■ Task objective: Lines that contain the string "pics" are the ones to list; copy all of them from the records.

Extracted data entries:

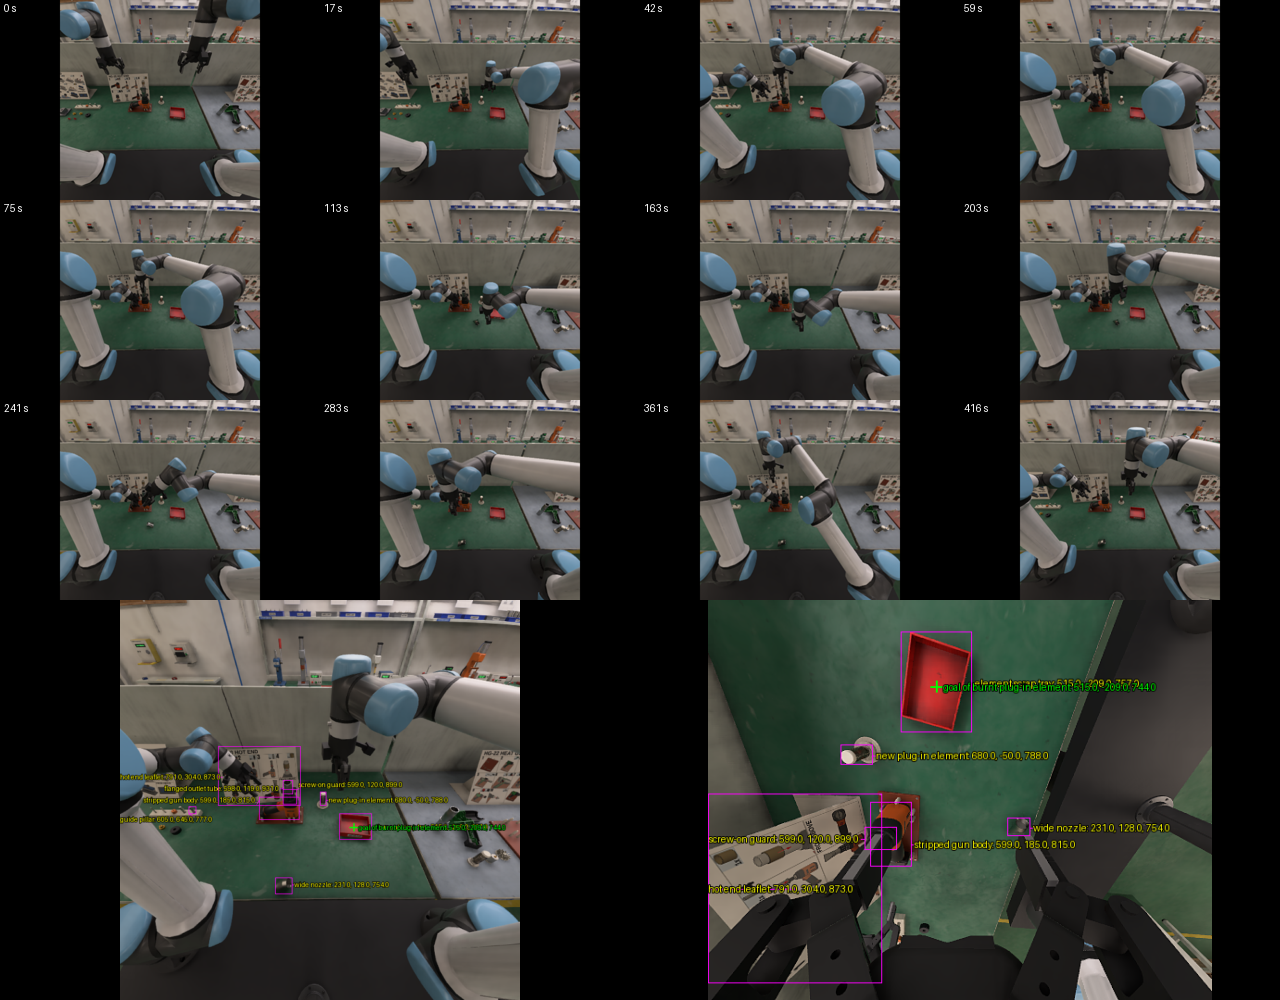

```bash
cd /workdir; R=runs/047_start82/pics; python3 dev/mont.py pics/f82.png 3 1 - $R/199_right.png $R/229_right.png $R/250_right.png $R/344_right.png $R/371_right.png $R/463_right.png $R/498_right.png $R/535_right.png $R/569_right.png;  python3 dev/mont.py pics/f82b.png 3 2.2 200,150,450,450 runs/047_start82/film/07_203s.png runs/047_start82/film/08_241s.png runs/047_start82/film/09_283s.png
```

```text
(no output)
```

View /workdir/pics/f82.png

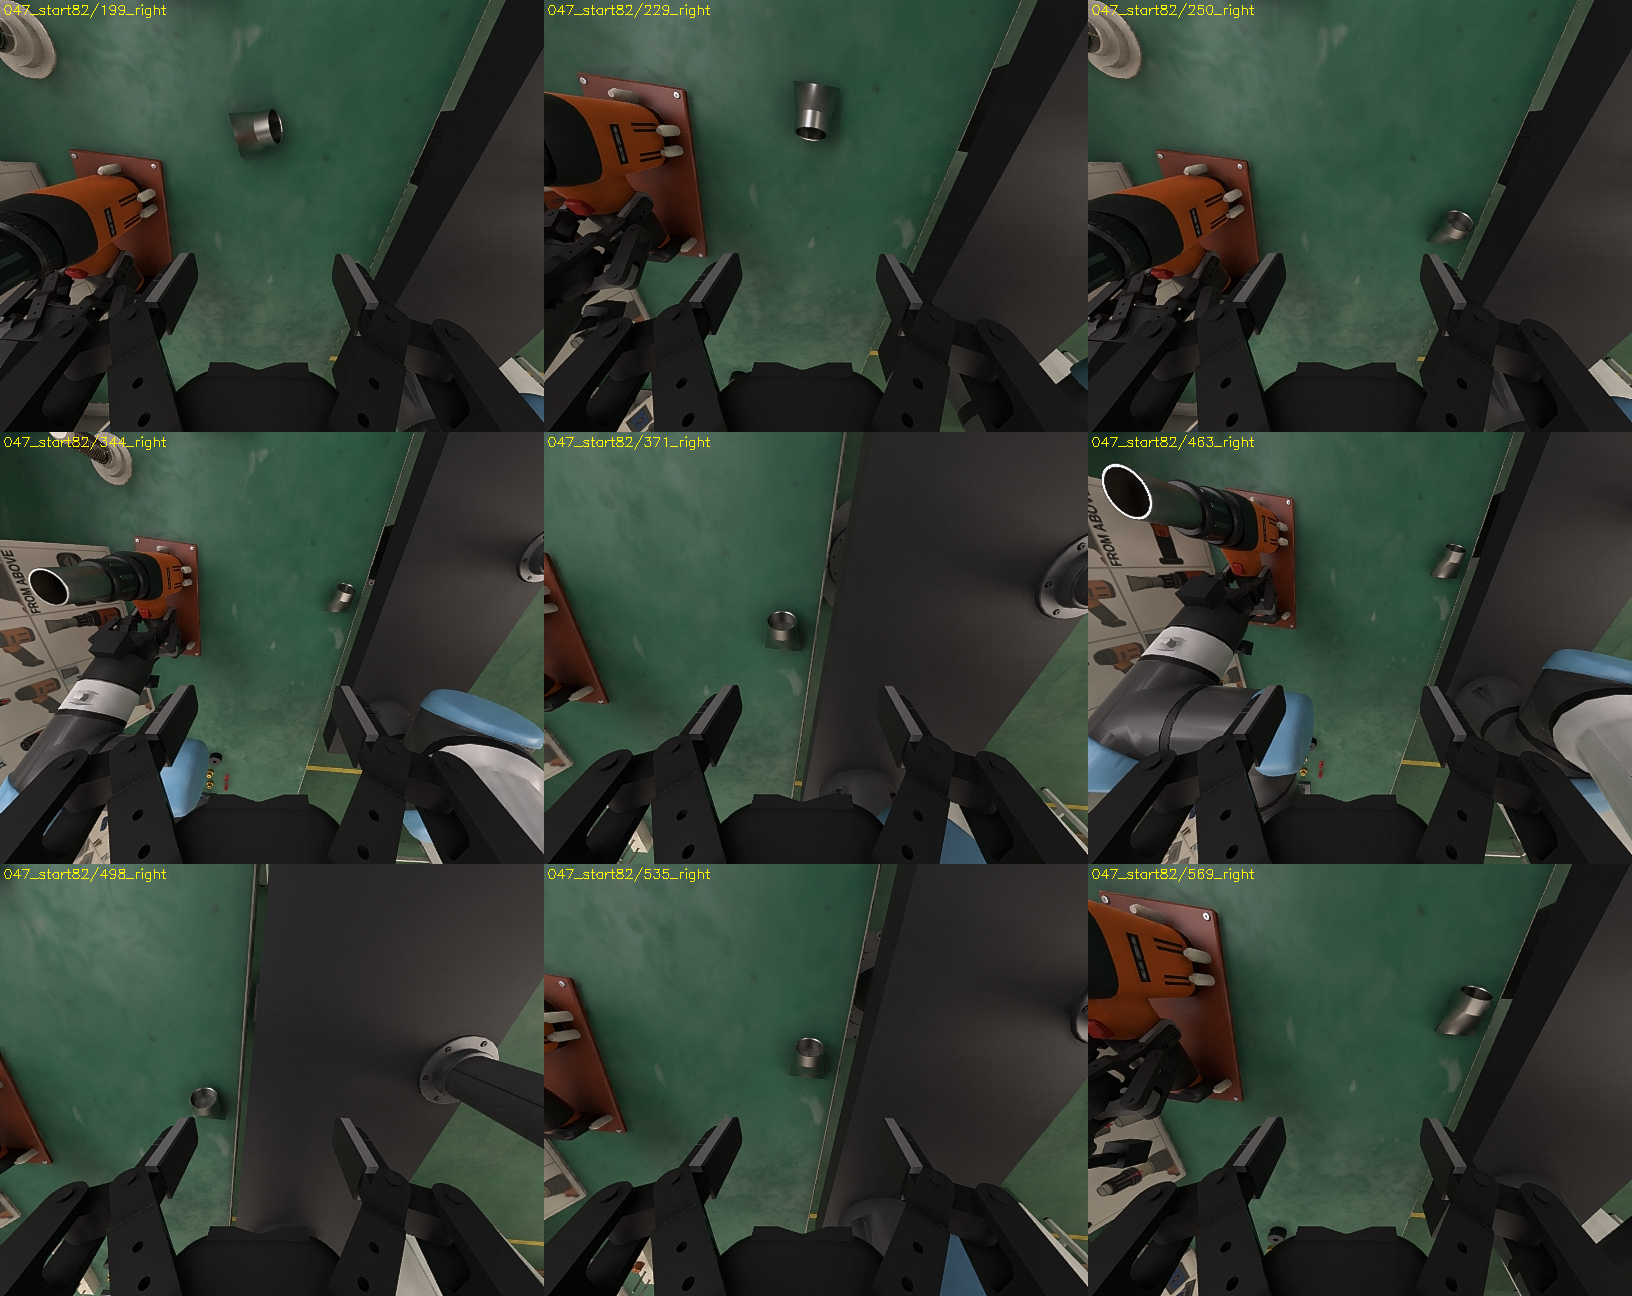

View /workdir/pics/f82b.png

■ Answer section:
cd /workdir; R=runs/047_start82/pics; python3 dev/mont.py pics/f82.png 3 1 - $R/199_right.png $R/229_right.png $R/250_right.png $R/344_right.png $R/371_right.png $R/463_right.png $R/498_right.png $R/535_right.png $R/569_right.png;  python3 dev/mont.py pics/f82b.png 3 2.2 200,150,450,450 runs/047_start82/film/07_203s.png runs/047_start82/film/08_241s.png runs/047_start82/film/09_283s.png
View /workdir/pics/f82.png
View /workdir/pics/f82b.png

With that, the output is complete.